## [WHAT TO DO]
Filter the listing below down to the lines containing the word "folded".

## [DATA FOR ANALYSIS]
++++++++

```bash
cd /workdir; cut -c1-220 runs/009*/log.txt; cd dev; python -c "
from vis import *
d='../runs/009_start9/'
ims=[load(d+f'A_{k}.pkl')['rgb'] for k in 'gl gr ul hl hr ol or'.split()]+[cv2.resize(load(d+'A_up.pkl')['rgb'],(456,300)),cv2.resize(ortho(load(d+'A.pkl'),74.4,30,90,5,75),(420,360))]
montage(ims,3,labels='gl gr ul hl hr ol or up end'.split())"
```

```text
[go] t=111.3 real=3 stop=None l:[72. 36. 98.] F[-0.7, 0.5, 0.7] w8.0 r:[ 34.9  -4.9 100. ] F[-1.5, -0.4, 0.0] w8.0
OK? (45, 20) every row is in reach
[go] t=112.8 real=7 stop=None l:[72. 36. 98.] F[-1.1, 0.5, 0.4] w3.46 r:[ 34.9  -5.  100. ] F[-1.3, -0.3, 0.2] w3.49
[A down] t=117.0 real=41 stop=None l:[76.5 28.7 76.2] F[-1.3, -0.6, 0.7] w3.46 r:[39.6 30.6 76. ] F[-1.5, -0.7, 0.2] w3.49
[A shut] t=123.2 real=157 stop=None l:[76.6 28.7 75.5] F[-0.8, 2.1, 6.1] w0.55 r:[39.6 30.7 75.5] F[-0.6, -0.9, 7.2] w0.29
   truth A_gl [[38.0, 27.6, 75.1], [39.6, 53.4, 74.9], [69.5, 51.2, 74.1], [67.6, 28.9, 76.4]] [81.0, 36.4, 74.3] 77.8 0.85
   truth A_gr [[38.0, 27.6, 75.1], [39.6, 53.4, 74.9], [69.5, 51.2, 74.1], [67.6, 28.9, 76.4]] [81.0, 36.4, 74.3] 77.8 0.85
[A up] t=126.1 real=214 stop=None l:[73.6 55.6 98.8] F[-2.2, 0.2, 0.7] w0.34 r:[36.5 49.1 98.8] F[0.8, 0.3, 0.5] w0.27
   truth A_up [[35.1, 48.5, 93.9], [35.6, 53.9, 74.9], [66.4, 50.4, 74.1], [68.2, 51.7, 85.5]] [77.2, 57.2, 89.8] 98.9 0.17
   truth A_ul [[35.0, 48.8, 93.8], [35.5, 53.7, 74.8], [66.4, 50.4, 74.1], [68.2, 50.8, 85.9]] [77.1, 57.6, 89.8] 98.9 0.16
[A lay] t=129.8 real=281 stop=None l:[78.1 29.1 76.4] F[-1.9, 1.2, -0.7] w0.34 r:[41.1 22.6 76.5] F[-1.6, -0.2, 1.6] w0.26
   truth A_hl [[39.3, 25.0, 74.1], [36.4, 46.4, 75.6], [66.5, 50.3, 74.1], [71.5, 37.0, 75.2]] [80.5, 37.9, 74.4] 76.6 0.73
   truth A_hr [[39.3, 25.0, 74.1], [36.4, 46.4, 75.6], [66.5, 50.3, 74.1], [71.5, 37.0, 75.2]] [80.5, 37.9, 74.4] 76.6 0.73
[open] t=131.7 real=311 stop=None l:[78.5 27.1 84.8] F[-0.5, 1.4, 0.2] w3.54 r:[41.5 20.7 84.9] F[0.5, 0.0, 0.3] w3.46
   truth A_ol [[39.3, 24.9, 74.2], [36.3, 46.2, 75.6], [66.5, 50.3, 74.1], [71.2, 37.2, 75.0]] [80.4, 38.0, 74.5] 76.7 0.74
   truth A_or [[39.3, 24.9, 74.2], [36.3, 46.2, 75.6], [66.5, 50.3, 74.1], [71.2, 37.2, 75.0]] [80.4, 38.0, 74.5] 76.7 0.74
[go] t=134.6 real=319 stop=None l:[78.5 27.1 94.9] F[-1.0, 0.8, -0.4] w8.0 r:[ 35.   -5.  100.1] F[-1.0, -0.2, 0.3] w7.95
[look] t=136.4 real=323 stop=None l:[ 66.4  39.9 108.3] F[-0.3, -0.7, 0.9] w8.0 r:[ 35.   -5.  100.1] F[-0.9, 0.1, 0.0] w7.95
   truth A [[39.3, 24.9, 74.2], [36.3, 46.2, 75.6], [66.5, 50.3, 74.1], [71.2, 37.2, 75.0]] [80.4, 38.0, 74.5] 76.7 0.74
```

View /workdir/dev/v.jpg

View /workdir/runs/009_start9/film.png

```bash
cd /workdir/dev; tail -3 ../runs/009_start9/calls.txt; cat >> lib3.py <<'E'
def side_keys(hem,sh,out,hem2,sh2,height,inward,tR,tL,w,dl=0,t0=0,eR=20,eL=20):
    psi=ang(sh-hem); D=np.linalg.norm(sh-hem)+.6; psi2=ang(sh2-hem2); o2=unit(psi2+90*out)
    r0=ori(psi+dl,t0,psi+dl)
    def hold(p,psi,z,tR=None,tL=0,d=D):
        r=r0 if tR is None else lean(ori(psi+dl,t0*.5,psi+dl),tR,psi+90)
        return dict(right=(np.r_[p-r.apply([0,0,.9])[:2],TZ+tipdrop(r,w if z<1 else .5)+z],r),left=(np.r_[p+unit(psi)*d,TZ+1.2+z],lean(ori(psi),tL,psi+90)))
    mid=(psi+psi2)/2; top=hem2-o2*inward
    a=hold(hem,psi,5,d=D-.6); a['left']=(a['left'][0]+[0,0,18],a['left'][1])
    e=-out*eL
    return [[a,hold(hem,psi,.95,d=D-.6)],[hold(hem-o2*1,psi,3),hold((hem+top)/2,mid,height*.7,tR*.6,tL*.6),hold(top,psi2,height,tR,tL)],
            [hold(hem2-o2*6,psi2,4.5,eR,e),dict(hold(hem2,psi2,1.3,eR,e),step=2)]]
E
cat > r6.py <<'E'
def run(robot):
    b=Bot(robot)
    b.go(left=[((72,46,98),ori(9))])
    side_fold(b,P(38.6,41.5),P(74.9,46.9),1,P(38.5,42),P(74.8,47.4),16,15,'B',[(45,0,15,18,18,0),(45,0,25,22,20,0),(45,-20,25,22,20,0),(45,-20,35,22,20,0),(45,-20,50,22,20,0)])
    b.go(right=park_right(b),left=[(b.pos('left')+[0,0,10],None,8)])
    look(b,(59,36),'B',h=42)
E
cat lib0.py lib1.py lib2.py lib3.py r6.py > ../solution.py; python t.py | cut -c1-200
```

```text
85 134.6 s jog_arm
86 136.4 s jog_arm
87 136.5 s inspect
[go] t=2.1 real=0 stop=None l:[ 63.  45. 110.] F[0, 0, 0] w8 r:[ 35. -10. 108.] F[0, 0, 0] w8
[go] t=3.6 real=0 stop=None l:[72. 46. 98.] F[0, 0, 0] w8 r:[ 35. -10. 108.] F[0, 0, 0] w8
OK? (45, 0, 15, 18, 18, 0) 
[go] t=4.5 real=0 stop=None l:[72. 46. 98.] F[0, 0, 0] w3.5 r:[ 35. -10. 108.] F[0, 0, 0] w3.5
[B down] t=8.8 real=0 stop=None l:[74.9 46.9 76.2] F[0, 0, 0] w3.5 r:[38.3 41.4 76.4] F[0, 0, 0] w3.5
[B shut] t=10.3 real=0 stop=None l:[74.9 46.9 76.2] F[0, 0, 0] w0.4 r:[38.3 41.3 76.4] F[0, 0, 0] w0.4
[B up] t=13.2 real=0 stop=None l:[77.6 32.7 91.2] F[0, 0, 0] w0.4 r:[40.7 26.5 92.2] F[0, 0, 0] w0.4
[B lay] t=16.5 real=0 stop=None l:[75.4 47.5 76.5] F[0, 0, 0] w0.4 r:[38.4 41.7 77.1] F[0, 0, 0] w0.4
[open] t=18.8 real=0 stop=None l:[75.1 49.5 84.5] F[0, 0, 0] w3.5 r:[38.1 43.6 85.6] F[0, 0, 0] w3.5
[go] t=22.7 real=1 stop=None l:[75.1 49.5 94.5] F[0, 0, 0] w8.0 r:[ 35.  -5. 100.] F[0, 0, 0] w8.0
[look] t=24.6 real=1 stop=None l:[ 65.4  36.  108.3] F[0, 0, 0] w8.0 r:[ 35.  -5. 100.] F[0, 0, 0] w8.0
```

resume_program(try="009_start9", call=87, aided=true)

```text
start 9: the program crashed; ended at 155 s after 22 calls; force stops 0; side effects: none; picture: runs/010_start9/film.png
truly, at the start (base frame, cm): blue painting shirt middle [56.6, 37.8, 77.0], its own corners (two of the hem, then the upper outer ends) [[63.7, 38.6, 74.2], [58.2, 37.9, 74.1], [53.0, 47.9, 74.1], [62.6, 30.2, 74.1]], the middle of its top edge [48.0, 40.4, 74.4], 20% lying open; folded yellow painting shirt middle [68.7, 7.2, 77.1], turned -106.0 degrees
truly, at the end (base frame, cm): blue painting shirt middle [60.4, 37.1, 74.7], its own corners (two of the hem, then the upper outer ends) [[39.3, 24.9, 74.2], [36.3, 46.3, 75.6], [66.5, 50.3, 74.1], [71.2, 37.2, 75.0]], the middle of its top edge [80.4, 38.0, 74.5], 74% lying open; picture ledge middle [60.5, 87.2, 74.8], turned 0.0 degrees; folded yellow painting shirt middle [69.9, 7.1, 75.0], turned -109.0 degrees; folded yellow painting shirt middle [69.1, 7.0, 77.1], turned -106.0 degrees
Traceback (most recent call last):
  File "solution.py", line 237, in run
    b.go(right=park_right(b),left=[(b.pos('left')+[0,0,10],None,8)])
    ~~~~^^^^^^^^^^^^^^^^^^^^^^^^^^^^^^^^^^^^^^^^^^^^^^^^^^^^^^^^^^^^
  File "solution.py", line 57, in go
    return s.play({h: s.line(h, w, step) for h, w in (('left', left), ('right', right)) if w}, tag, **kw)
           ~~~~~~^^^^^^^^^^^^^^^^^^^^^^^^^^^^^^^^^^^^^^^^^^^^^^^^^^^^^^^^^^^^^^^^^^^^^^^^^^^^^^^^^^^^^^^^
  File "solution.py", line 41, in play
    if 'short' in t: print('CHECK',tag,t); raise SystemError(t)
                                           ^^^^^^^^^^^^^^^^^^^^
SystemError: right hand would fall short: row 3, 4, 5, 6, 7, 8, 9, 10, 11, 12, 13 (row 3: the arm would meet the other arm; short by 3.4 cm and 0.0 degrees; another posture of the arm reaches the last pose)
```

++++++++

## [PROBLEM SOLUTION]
truly, at the start (base frame, cm): blue painting shirt middle [56.6, 37.8, 77.0], its own corners (two of the hem, then the upper outer ends) [[63.7, 38.6, 74.2], [58.2, 37.9, 74.1], [53.0, 47.9, 74.1], [62.6, 30.2, 74.1]], the middle of its top edge [48.0, 40.4, 74.4], 20% lying open; folded yellow painting shirt middle [68.7, 7.2, 77.1], turned -106.0 degrees
truly, at the end (base frame, cm): blue painting shirt middle [60.4, 37.1, 74.7], its own corners (two of the hem, then the upper outer ends) [[39.3, 24.9, 74.2], [36.3, 46.3, 75.6], [66.5, 50.3, 74.1], [71.2, 37.2, 75.0]], the middle of its top edge [80.4, 38.0, 74.5], 74% lying open; picture ledge middle [60.5, 87.2, 74.8], turned 0.0 degrees; folded yellow painting shirt middle [69.9, 7.1, 75.0], turned -109.0 degrees; folded yellow painting shirt middle [69.1, 7.0, 77.1], turned -106.0 degrees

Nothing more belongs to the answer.